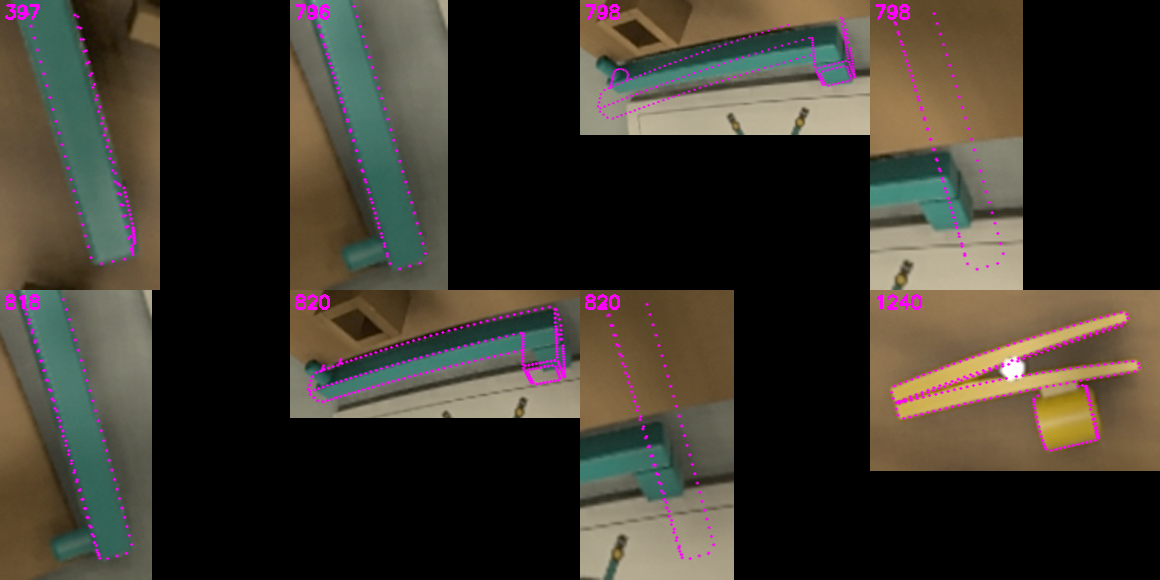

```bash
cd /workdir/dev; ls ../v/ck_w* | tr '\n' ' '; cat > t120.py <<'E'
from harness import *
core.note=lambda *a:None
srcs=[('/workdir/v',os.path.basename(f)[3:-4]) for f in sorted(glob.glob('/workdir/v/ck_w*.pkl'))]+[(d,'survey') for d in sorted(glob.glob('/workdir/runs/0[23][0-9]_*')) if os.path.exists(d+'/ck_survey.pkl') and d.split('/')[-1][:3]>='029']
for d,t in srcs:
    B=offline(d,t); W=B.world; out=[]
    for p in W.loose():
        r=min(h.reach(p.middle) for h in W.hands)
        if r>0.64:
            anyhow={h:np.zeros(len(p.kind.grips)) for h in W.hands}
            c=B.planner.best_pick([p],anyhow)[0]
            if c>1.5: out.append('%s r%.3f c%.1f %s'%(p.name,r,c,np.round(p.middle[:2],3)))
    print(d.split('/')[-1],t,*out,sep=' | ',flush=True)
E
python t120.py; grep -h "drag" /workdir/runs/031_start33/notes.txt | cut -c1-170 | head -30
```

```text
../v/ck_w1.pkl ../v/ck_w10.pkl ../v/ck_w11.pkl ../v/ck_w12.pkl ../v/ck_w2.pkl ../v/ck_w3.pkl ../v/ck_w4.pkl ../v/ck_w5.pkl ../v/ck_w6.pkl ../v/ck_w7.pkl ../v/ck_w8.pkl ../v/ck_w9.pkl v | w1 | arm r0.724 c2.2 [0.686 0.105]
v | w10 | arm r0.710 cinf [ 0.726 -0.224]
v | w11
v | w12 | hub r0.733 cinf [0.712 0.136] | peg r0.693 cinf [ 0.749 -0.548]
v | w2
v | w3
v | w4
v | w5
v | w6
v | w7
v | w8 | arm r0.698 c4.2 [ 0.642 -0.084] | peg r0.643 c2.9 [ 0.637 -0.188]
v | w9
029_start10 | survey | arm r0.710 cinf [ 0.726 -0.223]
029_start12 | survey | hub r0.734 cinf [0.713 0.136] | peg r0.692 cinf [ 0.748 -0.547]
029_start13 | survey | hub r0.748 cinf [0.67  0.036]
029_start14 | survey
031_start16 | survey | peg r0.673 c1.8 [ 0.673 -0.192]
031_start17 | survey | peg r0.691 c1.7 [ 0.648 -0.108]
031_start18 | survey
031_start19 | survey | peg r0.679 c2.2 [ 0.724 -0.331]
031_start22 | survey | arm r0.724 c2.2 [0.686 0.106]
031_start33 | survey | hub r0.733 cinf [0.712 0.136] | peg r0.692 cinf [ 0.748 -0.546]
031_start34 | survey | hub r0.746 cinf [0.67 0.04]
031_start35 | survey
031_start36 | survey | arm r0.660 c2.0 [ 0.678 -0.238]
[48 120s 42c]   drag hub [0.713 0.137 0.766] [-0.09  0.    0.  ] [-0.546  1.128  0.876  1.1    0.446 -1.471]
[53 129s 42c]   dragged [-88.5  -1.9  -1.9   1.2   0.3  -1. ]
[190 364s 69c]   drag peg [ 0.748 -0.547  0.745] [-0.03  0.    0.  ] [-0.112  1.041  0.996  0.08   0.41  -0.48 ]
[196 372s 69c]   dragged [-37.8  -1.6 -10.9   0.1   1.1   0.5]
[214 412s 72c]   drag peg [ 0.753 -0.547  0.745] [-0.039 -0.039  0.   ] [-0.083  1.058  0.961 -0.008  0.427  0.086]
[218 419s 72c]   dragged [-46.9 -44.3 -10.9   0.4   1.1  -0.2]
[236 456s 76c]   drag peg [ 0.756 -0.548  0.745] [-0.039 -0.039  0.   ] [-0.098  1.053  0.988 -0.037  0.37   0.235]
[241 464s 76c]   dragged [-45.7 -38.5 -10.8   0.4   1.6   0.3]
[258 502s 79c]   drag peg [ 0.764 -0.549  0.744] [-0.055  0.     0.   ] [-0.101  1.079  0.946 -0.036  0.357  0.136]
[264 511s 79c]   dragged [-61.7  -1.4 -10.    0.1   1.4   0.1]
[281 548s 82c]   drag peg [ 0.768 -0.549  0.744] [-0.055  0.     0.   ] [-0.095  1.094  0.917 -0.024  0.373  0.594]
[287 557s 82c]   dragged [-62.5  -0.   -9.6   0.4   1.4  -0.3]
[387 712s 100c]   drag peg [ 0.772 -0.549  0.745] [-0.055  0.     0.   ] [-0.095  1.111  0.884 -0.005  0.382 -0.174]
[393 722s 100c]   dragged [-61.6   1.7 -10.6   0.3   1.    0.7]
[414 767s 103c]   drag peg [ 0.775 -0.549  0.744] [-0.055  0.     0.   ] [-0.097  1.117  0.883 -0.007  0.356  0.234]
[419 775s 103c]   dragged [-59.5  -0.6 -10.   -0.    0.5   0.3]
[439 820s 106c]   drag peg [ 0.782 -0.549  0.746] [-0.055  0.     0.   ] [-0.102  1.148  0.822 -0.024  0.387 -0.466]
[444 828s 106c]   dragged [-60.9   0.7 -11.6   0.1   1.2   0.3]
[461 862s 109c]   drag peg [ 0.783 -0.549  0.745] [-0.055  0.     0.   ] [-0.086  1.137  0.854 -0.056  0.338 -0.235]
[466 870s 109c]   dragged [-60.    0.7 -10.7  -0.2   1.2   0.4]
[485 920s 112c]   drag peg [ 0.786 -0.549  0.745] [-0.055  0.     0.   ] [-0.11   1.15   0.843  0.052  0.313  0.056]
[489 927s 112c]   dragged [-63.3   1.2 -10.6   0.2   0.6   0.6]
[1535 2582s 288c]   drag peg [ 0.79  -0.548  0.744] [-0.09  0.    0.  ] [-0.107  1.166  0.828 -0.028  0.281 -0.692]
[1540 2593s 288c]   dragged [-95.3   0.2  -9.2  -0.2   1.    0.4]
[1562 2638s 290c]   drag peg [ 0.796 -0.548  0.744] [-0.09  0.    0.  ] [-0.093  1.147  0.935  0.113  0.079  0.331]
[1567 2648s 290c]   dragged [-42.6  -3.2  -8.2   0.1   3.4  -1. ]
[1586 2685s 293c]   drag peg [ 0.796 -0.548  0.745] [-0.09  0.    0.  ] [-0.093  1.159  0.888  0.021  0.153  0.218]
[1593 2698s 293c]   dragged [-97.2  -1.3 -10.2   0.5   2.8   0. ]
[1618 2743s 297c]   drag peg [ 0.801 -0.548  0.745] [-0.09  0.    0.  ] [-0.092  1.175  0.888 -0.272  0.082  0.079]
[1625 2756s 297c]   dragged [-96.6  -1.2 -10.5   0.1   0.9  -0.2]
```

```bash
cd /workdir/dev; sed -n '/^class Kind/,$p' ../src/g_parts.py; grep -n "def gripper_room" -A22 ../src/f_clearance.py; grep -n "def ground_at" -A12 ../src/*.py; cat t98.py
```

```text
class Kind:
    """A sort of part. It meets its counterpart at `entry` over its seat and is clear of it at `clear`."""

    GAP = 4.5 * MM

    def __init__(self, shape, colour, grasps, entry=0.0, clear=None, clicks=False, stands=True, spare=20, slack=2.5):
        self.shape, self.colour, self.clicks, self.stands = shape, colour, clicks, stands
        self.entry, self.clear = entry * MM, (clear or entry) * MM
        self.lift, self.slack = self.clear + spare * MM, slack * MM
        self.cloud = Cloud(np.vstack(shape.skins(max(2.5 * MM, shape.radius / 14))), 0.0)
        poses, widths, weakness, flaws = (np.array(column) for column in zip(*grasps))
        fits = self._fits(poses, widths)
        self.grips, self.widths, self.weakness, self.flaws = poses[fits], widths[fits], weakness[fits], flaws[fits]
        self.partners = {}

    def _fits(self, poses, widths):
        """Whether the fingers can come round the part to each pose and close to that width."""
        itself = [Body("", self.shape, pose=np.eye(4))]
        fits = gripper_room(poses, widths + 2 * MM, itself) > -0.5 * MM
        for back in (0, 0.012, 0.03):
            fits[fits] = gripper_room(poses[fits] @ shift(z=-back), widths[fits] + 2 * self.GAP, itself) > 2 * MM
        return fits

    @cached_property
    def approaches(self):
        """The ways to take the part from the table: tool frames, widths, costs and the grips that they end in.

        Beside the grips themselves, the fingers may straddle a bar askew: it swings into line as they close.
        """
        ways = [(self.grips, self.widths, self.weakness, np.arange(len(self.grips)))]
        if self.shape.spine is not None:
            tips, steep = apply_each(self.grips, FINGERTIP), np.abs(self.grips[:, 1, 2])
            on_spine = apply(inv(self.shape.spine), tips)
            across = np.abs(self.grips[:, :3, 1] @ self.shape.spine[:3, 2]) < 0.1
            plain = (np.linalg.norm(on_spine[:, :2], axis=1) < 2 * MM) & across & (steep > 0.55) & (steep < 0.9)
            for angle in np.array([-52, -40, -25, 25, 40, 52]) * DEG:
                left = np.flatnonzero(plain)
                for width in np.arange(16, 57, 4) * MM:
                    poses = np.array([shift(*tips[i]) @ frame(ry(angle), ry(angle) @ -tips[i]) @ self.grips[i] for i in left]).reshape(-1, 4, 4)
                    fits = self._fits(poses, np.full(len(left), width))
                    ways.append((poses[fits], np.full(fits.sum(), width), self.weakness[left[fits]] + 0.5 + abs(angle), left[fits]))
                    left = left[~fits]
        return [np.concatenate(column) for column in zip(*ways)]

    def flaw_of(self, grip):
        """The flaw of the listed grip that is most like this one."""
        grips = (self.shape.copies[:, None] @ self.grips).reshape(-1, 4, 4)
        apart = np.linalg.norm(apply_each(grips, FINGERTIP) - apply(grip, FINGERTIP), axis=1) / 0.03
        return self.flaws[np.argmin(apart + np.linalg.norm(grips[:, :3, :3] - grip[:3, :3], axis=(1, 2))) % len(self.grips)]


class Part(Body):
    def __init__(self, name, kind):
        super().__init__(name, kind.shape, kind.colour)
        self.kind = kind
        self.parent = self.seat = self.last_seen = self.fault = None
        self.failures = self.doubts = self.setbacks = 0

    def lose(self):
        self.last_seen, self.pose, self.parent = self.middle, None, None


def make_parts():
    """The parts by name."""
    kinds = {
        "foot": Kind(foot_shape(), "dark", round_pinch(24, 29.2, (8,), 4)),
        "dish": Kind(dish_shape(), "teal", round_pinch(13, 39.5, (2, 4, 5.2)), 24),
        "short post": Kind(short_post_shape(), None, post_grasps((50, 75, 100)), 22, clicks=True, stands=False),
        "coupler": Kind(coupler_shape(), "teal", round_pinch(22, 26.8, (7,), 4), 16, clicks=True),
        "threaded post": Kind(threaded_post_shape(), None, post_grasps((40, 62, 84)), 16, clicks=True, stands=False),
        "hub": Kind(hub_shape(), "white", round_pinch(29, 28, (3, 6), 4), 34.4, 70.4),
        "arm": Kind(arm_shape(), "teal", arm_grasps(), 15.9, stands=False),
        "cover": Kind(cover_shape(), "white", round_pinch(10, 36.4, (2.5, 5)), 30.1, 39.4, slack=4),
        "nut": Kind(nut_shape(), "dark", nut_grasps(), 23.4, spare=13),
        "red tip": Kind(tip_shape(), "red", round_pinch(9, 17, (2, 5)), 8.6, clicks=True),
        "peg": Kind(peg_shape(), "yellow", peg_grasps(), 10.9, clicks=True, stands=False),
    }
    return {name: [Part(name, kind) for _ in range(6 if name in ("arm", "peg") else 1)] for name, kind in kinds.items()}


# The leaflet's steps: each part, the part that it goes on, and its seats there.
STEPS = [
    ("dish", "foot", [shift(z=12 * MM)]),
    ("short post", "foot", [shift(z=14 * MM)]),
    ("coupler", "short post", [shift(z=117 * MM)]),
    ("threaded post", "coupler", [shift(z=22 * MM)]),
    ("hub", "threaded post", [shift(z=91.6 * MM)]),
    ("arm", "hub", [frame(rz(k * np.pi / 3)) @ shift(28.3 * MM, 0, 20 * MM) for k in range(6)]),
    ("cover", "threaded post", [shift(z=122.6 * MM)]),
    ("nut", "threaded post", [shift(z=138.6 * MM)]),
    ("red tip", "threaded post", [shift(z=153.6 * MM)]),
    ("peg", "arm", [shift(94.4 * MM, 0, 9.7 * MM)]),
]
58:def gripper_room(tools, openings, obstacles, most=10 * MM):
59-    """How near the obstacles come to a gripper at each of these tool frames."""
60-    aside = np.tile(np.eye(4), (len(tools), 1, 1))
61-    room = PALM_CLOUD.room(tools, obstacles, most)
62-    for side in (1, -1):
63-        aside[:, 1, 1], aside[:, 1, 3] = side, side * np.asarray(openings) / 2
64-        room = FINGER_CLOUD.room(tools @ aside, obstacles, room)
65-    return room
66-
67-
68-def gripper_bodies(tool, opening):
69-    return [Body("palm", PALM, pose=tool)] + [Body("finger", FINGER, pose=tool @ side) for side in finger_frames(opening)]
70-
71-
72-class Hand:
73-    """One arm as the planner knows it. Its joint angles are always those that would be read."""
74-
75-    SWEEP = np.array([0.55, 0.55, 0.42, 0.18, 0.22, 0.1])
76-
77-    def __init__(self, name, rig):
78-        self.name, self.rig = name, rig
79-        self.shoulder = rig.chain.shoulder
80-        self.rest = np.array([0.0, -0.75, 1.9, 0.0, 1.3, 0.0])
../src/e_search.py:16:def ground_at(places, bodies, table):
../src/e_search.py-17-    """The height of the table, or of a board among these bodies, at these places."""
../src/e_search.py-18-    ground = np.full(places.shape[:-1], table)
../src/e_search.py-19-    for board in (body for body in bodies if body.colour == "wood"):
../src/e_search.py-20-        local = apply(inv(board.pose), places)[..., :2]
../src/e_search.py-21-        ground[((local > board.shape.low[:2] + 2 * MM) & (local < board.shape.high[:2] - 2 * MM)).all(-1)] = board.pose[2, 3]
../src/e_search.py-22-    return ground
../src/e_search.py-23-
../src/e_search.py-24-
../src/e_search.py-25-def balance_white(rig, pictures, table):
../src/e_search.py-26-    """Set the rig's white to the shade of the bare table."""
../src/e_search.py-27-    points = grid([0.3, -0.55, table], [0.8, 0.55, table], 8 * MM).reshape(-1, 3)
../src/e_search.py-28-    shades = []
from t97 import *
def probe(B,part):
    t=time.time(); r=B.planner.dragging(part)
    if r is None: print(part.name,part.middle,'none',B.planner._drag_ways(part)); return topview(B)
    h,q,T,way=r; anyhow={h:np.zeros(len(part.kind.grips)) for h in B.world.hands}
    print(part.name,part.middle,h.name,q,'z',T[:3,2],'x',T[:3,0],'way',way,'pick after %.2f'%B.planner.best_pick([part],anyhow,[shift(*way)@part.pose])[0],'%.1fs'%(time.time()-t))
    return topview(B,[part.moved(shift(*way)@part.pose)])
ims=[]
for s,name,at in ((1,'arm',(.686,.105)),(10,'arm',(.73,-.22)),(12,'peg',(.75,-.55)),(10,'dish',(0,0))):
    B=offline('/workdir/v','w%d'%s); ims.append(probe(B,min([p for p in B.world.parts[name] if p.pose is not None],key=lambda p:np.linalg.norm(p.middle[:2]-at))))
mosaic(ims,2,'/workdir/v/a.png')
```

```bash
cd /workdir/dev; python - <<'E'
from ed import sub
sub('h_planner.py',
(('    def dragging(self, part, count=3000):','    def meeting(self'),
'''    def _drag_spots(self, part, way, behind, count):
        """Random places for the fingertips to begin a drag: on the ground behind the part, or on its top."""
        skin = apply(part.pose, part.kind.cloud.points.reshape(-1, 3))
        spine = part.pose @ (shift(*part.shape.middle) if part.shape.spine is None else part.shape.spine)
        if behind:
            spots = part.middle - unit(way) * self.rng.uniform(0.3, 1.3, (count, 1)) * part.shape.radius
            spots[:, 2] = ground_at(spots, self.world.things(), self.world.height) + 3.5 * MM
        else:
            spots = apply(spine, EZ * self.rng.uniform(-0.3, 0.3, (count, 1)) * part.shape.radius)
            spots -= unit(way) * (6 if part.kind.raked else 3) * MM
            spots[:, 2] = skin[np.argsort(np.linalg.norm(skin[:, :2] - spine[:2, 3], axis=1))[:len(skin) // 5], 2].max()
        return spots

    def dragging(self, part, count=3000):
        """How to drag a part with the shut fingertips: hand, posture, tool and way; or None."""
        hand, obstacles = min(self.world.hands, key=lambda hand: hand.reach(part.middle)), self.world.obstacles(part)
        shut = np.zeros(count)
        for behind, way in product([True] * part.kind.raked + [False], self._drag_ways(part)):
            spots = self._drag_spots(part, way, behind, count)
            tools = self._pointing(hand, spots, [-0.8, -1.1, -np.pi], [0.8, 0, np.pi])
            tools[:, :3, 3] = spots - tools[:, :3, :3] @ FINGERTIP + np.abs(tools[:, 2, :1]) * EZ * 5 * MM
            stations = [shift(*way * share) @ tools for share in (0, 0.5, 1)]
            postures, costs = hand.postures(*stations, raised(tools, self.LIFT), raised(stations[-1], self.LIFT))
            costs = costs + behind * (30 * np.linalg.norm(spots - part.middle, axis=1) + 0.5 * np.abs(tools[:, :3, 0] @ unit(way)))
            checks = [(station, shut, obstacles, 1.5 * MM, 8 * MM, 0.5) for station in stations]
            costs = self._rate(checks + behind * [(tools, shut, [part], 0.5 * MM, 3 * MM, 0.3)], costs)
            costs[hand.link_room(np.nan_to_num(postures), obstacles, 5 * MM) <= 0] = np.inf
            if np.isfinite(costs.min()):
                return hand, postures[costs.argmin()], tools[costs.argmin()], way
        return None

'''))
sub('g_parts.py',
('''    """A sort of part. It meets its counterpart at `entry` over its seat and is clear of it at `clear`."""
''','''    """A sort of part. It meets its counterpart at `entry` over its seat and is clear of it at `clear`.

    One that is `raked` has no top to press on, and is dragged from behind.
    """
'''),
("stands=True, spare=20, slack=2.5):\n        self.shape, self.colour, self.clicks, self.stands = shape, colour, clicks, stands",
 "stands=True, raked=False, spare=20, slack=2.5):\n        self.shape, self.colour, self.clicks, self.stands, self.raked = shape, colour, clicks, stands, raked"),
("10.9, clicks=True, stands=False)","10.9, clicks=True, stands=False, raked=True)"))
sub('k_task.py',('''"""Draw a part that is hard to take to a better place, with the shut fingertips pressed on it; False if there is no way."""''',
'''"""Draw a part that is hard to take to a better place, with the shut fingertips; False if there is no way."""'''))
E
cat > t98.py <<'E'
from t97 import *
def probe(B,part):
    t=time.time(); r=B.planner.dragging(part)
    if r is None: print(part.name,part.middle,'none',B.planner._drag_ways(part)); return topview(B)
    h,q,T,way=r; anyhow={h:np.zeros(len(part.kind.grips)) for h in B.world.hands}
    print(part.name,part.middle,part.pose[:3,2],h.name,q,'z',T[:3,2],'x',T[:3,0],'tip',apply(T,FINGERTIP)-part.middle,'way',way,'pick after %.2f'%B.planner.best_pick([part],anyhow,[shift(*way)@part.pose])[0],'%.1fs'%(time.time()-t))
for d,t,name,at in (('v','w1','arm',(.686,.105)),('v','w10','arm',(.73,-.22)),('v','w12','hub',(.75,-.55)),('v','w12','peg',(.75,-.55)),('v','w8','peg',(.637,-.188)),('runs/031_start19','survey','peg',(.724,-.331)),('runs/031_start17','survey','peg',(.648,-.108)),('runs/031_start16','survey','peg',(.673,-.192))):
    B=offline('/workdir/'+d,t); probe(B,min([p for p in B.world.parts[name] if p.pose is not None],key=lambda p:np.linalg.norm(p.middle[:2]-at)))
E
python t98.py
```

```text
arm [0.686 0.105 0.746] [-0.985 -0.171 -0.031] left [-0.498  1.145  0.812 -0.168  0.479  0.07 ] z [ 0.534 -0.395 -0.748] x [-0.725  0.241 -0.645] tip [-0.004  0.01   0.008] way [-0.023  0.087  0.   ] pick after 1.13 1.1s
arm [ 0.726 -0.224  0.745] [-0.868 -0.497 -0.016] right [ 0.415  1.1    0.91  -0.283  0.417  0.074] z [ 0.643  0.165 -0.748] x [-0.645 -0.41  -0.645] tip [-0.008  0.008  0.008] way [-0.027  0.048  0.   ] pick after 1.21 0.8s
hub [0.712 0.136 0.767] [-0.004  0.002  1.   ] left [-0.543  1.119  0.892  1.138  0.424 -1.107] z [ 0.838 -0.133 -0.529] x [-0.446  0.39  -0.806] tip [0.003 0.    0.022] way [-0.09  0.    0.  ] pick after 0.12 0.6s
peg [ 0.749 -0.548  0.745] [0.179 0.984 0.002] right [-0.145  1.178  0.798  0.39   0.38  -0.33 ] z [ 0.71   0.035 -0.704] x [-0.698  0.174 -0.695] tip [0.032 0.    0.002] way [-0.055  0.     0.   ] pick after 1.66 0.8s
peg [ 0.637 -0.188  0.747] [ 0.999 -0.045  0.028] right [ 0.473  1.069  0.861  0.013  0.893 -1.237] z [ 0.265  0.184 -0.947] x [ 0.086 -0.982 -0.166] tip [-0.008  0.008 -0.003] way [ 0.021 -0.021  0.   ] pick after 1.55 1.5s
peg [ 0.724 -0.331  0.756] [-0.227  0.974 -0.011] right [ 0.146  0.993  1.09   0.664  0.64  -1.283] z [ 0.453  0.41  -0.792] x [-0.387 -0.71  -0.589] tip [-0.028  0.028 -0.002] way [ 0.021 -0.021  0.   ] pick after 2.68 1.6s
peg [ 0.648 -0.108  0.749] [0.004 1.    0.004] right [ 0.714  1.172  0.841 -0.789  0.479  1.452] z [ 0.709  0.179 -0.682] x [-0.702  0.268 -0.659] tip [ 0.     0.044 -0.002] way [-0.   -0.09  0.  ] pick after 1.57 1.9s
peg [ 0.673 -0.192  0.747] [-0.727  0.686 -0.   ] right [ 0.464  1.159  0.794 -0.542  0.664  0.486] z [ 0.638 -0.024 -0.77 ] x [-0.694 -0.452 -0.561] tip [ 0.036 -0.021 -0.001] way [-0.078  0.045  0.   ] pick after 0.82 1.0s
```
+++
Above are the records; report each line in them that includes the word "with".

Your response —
        """How to drag a part with the shut fingertips: hand, posture, tool and way; or None."""
sub('k_task.py',('''"""Draw a part that is hard to take to a better place, with the shut fingertips pressed on it; False if there is no way."""''',
'''"""Draw a part that is hard to take to a better place, with the shut fingertips; False if there is no way."""'''))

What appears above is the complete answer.